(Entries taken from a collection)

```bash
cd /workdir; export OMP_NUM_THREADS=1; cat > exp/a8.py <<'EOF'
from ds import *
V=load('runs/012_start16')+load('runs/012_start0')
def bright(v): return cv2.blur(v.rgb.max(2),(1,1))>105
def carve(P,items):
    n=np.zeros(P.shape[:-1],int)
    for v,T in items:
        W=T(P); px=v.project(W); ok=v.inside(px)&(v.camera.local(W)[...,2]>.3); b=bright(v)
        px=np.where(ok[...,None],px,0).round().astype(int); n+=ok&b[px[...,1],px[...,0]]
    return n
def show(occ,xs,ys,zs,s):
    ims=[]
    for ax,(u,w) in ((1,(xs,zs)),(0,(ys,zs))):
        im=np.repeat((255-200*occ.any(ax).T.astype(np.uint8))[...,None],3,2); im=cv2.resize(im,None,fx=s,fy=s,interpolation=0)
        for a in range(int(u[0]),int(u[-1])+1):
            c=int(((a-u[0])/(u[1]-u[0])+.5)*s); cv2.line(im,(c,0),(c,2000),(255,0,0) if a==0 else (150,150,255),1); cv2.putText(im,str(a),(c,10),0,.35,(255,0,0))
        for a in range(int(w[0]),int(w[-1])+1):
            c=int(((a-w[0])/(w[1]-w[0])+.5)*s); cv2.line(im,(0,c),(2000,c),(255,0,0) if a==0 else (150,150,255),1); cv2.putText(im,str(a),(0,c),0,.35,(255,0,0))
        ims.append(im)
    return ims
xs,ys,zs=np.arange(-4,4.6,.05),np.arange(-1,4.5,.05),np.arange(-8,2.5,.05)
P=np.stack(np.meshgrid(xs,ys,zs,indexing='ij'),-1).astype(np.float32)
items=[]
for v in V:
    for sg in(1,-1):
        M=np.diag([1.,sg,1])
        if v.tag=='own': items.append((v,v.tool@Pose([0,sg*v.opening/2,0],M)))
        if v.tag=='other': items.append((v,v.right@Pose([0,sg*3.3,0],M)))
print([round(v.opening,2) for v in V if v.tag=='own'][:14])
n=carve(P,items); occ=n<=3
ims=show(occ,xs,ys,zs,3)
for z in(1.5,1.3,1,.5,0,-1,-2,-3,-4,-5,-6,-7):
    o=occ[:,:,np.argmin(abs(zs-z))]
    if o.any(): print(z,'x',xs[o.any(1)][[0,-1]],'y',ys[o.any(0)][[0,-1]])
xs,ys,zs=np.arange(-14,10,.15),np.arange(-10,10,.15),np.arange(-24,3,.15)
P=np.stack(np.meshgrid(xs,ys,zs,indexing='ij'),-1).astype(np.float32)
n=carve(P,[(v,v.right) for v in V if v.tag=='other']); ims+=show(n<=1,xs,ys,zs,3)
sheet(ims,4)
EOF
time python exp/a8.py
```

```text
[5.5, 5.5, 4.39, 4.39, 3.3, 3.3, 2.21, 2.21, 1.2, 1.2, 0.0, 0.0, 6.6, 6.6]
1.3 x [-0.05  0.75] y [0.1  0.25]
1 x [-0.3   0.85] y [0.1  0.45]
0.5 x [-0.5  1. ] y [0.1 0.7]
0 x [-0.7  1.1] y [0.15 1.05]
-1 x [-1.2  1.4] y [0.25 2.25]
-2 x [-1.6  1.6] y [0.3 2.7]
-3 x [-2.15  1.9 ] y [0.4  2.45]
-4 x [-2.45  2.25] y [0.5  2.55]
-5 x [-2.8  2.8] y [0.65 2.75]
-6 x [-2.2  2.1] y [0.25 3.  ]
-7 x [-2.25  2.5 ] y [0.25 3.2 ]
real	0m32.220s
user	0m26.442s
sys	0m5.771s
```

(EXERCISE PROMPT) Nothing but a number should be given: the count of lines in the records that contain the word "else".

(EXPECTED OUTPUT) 2